Natural gas gathering may receive greater regulatory scrutiny at both the state and federal levels now that the FERC has taken a less stringent approach to regulation of the gathering activities of interstate pipeline transmission companies and a number of such companies have transferred gathering facilities to unregulated affiliates. Our gathering operations could be adversely affected should they be subject in the future to the application of state or federal regulation of rates and services. Our gathering operations also may be or become subject to safety and operational regulations relating to the design, installation, testing, construction, operation, replacement and management of gathering facilities. Additional rules and legislation pertaining to these matters are considered or adopted from time to time. We cannot predict what effect, if any, such changes might have on our operations, but the industry could be required to incur additional capital expenditures and increased costs depending on future legislative and regulatory changes.

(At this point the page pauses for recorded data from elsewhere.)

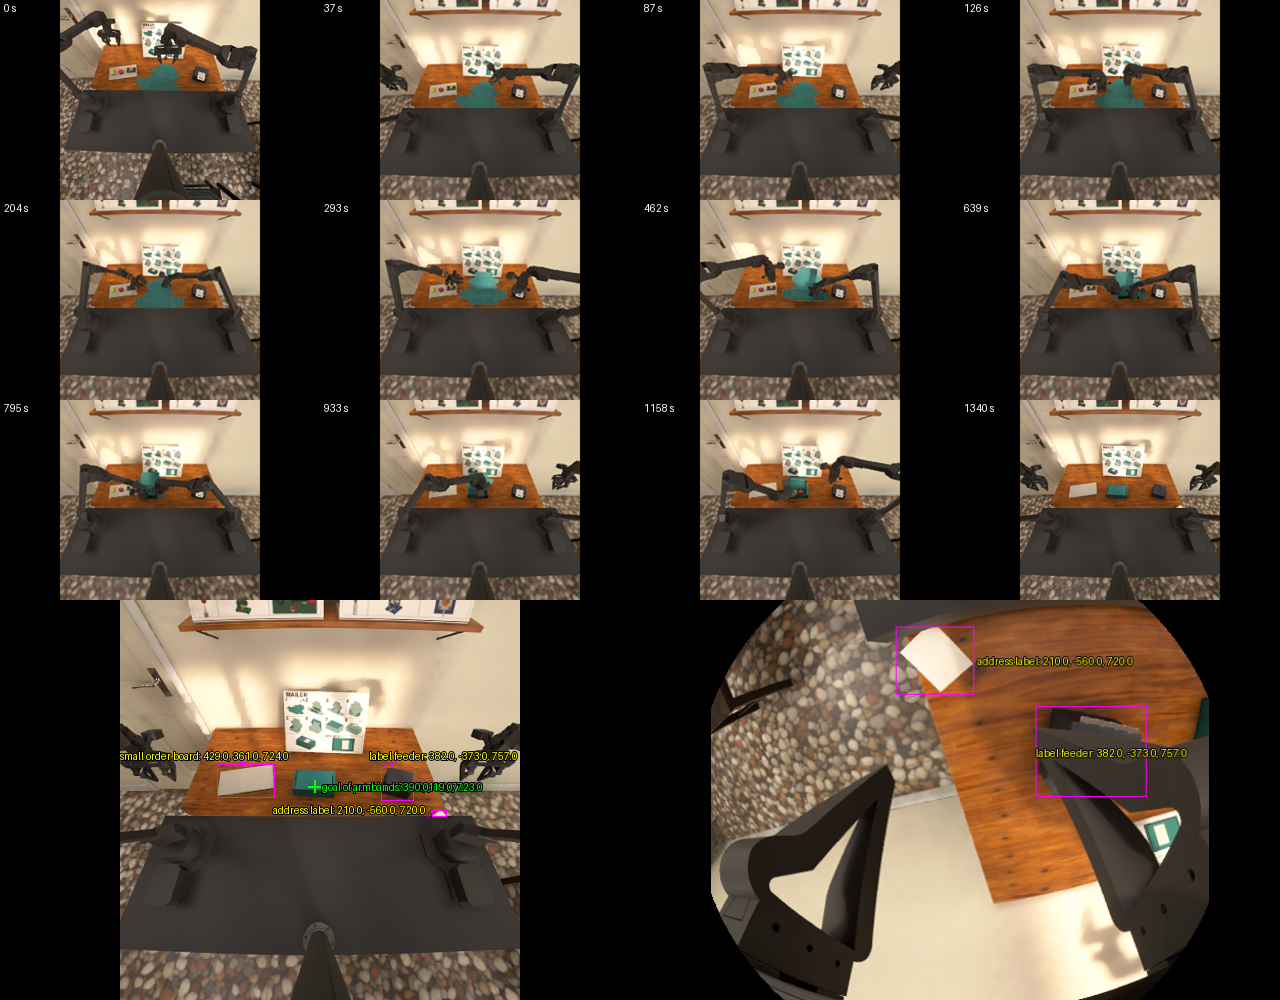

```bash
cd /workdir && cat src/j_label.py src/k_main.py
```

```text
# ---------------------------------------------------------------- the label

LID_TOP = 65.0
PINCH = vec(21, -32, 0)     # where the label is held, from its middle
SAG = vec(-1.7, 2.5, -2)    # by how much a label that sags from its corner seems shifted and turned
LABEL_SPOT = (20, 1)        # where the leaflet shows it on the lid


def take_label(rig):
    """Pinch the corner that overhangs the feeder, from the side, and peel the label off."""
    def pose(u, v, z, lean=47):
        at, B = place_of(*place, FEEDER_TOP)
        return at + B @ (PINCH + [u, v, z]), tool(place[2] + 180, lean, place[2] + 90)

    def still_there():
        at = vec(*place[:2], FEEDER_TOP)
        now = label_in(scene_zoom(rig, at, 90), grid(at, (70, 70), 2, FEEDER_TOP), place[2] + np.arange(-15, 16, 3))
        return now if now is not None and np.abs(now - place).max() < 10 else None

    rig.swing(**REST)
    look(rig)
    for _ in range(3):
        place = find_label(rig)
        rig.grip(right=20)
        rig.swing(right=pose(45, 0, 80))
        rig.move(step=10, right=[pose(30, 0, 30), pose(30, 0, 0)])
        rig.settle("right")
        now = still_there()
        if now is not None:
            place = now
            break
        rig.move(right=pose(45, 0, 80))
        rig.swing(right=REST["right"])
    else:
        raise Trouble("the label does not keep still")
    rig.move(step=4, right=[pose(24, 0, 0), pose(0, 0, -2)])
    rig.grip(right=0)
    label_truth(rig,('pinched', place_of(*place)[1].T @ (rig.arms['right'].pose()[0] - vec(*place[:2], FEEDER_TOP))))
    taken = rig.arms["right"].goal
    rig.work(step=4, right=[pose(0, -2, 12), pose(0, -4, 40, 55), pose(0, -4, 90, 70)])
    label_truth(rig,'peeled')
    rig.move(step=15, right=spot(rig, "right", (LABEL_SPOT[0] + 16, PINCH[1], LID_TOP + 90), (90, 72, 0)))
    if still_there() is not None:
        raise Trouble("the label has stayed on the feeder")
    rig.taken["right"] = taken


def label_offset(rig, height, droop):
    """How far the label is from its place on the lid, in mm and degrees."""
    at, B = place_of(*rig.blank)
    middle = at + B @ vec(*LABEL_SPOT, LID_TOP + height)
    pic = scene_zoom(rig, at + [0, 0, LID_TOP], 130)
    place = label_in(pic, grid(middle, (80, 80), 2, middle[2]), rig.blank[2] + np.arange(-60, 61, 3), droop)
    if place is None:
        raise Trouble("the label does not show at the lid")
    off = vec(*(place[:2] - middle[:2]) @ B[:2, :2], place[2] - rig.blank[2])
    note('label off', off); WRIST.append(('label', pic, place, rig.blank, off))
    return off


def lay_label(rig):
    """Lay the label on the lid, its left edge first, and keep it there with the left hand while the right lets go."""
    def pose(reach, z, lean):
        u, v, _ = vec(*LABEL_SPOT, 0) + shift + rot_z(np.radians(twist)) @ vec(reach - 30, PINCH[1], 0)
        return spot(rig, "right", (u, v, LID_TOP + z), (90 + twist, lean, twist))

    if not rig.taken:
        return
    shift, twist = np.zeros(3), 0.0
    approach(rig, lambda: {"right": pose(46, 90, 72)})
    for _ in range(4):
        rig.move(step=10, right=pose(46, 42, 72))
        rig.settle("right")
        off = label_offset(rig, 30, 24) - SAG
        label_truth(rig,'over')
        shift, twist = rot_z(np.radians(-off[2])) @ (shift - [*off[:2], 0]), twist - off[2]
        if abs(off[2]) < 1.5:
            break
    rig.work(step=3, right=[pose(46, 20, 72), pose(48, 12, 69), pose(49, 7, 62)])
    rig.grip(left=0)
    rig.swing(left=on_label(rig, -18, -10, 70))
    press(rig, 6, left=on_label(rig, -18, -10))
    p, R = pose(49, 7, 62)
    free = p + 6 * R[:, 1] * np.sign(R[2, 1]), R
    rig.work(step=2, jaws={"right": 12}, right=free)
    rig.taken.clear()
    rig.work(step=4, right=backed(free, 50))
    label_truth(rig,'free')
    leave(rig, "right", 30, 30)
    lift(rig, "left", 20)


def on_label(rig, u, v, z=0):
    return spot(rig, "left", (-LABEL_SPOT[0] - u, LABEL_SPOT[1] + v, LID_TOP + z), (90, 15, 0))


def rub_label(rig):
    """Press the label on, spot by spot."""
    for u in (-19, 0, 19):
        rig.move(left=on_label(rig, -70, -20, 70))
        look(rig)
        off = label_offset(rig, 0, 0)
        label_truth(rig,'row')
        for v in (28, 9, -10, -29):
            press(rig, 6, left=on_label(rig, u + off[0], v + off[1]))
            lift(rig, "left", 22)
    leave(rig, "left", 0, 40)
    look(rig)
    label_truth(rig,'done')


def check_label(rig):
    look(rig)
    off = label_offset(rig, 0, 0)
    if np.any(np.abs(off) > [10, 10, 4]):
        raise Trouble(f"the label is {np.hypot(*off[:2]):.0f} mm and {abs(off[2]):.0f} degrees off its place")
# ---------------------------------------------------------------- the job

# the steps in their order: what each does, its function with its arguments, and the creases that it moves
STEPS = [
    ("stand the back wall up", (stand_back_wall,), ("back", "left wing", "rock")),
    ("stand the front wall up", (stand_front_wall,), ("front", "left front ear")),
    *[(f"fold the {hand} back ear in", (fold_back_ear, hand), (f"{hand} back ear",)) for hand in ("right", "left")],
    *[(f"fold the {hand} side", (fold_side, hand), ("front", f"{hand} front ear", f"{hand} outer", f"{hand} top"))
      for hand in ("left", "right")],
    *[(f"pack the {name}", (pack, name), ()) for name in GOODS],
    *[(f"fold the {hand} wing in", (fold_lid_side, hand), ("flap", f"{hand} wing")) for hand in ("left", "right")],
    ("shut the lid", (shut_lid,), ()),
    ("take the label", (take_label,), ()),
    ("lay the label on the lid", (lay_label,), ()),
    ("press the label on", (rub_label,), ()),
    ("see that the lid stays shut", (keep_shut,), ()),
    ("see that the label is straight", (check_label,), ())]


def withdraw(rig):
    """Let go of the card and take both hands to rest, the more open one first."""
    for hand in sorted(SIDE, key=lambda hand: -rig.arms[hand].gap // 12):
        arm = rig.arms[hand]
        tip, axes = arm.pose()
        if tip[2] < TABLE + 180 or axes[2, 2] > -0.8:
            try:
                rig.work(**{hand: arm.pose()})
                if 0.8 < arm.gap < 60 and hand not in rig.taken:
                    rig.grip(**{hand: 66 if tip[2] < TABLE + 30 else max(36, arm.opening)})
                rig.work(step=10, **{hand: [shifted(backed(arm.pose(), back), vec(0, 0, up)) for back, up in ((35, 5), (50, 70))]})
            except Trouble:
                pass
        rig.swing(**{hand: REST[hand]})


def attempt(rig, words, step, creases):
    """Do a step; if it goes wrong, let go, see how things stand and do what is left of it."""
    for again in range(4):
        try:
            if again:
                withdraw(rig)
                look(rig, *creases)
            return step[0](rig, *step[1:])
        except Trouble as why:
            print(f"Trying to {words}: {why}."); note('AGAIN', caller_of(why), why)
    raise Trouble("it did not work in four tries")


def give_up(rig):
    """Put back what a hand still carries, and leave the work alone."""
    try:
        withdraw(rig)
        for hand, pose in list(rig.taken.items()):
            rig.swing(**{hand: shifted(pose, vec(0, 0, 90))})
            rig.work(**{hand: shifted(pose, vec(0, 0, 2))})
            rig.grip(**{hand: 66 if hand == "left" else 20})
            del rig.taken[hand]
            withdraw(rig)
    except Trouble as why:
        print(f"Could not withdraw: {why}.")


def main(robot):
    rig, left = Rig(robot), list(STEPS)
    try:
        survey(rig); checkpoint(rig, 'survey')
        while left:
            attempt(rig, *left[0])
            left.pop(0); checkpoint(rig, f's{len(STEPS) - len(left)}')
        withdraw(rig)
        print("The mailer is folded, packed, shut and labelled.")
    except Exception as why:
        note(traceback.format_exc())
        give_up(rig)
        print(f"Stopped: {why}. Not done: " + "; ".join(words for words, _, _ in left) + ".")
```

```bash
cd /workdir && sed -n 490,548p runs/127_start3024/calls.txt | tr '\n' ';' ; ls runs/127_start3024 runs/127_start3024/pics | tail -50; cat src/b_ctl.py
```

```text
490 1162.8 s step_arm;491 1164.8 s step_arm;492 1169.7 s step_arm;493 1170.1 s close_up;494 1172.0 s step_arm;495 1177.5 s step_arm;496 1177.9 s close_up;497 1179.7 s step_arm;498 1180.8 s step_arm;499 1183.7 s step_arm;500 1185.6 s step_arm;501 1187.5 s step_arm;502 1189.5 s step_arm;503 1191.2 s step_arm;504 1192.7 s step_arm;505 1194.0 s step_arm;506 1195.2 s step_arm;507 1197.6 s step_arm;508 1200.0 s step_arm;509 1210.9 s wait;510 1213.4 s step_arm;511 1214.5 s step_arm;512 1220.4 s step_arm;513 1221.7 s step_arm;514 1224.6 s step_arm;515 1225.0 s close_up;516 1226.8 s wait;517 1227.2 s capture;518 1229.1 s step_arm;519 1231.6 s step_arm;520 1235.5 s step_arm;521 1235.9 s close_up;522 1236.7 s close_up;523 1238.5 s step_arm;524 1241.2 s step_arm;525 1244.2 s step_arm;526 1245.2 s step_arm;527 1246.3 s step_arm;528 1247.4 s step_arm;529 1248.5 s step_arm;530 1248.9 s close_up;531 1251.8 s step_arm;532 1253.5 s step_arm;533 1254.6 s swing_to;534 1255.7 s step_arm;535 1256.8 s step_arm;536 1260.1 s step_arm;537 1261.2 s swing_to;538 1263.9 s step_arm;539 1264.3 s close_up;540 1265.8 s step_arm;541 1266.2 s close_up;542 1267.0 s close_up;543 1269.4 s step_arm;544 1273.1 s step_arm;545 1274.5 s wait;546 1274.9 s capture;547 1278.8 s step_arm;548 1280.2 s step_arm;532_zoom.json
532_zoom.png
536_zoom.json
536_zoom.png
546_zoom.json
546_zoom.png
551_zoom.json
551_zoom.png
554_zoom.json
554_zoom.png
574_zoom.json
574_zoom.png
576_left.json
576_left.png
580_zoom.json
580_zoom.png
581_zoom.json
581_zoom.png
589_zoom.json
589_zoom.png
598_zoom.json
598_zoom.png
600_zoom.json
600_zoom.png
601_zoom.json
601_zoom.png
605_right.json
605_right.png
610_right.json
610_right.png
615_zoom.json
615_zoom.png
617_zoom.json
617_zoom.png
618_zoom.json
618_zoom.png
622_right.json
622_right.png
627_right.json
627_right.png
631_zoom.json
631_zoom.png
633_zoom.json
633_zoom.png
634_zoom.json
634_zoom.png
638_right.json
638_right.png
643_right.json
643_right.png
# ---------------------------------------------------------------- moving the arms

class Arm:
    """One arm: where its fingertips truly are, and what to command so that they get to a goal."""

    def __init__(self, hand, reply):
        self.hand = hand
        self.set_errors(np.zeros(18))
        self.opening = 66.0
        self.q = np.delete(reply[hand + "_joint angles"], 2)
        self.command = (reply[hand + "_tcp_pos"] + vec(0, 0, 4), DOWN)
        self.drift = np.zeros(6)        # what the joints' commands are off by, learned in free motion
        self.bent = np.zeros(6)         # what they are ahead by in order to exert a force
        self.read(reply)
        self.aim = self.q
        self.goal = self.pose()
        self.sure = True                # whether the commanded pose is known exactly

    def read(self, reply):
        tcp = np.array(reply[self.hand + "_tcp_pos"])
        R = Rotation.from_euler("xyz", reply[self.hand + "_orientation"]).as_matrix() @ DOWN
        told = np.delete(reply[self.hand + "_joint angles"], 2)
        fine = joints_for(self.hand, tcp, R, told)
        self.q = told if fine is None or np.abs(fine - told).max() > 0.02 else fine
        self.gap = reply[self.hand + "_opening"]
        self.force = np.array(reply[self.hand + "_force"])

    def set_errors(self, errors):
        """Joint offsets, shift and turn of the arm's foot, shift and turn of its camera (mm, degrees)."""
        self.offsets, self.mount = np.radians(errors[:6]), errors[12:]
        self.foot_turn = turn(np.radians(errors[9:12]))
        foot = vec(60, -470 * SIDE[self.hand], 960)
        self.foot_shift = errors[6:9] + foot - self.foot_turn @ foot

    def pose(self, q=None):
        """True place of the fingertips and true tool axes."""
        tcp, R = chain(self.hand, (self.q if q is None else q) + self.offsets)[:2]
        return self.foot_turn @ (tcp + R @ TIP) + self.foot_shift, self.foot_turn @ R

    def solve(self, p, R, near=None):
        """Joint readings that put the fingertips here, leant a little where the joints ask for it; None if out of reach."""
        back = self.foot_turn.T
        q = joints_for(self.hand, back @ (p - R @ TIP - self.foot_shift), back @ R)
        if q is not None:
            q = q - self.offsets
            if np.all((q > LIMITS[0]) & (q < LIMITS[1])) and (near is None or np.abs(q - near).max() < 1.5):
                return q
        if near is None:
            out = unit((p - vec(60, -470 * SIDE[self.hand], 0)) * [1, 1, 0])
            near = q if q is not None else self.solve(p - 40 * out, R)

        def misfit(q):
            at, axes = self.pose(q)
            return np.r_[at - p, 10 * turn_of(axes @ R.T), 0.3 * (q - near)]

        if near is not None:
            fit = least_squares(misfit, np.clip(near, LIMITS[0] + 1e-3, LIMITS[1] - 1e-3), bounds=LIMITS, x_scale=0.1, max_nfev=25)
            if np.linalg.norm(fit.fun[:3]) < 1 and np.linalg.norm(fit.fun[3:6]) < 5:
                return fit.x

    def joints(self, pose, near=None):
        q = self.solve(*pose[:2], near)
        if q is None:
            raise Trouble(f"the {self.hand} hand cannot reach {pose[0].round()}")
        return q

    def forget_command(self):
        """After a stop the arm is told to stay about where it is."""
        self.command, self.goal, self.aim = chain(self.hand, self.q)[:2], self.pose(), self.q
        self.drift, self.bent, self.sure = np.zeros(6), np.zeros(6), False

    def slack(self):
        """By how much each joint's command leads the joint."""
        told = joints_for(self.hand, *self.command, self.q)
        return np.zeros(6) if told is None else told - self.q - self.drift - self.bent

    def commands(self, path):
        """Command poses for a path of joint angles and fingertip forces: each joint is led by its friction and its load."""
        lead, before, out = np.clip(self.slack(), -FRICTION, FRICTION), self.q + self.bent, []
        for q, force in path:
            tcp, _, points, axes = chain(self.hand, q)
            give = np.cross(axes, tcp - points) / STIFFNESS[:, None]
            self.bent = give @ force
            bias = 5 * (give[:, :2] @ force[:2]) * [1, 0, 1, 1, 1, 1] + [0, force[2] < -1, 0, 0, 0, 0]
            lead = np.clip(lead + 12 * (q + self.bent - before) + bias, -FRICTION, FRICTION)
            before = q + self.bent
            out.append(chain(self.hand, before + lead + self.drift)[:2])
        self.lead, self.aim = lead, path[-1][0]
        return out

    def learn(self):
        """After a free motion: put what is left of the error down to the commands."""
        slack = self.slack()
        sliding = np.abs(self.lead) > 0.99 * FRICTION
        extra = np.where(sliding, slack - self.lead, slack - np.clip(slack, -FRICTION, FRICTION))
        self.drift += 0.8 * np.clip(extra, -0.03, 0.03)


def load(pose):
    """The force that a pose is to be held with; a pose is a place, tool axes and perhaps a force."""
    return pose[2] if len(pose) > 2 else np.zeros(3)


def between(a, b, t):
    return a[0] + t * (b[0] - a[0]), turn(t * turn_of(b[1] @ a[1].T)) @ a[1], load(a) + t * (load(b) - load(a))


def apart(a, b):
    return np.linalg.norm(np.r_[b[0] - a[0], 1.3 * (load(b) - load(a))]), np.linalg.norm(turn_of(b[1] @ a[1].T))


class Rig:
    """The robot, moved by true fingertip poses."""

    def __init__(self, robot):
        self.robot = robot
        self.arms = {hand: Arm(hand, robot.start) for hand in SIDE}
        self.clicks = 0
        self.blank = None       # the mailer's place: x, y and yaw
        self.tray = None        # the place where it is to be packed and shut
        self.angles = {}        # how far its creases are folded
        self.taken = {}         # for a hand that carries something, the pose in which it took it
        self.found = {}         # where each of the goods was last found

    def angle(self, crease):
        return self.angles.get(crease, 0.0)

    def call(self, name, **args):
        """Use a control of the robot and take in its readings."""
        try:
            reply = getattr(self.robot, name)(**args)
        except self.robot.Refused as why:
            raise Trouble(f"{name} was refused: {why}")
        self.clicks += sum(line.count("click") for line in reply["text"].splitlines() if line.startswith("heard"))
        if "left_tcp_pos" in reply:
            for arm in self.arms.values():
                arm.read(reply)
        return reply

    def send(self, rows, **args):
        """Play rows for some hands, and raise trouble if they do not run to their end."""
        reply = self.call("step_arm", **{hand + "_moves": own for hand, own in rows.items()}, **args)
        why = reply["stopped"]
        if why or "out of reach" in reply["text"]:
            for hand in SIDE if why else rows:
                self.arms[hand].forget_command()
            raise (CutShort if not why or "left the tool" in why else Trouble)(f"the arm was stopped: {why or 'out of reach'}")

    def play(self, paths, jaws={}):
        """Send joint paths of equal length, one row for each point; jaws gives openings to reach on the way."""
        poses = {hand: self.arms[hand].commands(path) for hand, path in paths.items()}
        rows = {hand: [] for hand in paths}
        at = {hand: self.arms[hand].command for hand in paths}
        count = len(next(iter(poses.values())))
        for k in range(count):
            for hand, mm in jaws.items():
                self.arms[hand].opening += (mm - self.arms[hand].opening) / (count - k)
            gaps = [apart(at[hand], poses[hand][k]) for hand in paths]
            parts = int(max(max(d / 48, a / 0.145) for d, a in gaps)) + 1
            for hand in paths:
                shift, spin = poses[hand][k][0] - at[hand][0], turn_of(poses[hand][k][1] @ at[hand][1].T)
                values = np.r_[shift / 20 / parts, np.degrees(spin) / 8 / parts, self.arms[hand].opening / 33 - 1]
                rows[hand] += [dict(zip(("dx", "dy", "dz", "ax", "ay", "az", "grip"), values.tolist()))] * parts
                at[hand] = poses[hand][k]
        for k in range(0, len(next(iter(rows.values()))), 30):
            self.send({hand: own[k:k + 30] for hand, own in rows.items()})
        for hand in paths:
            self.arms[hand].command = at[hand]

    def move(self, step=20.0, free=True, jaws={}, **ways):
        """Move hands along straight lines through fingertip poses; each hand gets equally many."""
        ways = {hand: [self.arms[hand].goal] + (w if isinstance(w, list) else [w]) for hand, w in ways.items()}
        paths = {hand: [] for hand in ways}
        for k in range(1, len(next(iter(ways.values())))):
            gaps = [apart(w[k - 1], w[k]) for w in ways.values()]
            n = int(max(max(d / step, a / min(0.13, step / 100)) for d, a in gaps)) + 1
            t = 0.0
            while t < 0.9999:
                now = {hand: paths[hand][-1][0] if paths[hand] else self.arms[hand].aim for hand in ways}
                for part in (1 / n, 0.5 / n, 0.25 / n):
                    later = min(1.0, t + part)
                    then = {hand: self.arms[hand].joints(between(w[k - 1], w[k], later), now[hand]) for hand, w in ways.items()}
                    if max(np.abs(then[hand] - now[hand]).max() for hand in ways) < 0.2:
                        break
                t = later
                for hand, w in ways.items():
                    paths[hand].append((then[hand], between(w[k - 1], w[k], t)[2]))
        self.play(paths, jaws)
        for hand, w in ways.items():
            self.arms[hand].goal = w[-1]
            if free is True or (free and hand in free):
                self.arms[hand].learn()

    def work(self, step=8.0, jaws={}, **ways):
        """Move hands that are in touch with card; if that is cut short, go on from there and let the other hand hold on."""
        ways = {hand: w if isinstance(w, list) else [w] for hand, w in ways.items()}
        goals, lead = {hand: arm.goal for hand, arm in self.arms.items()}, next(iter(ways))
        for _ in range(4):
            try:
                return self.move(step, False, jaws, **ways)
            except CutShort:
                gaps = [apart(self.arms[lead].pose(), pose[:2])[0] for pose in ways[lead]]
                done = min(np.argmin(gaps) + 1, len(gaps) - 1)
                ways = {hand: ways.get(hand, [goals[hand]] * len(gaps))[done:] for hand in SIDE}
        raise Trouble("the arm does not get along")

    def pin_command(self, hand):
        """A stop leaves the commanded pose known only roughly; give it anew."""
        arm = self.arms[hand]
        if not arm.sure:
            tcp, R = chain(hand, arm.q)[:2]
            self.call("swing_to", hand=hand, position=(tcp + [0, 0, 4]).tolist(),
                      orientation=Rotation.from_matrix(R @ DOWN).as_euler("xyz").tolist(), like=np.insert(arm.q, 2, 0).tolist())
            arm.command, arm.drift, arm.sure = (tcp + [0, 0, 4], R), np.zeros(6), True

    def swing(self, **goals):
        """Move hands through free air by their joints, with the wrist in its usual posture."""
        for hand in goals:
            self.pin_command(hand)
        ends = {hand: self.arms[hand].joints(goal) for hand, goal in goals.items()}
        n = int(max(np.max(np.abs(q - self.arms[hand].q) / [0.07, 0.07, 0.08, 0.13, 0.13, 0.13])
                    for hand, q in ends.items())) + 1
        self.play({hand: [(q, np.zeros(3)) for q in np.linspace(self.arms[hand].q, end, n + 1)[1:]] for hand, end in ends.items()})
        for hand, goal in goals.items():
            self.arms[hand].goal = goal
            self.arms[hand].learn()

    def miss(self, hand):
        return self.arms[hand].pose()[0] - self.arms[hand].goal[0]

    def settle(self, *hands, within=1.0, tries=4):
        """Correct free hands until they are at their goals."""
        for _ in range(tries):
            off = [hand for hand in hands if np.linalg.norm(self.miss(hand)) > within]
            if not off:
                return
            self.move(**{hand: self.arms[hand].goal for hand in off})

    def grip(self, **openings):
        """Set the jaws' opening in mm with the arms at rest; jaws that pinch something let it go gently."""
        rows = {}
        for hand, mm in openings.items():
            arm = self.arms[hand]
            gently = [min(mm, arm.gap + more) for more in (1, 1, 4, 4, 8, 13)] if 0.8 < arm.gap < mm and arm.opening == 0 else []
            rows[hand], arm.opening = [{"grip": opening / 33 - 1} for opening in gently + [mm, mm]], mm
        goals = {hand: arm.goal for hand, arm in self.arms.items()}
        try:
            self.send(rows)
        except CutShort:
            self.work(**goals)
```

Sales of Natural Gas. The price at which we buy and sell natural gas currently is not subject to federal regulation and, for the most part, is not subject to state regulation. Our sales of natural gas are affected by the availability, terms and cost of pipeline transportation. As noted above, the price and terms of access to pipeline transportation are subject to extensive federal and state regulation. The FERC is continually proposing and implementing new rules and regulations affecting those segments of the natural gas industry, most notably interstate natural gas transmission companies that remain subject to the FERCs jurisdiction. These initiatives also may affect the intrastate transportation of natural gas under certain circumstances. The stated purpose of many of these regulatory changes is to promote competition among the various sectors of the natural gas industry, and these initiatives generally reflect more light handed regulation. We cannot predict the ultimate impact of these regulatory changes to our natural gas marketing operations, and we note that some of the FERCs more recent proposals may adversely affect the availability and reliability of interruptible transportation service on interstate pipelines. We do not believe
15
that we will be affected by any such FERC action materially differently than other natural gas marketers with whom we compete.
The operation of pipelines, plants and other facilities for gathering, compressing, dehydrating, treating, or processing of natural gas, NGLs and other products is subject to stringent and complex laws and regulations pertaining to health, safety and the environment. As an owner or operator of these facilities, we must comply with these laws and regulations at the federal, state and local levels. These laws and regulations can restrict or impact our business activities in many ways, such as:
· restricting the way we can handle or dispose of our wastes;
· limiting or prohibiting construction activities in sensitive areas such as wetlands, coastal regions, or areas inhabited by endangered species;
· requiring remedial action to mitigate pollution conditions caused by our operations, or attributable to former operations; and
· enjoining the operations of facilities deemed in non-compliance with permits issued pursuant to such environmental laws and regulations.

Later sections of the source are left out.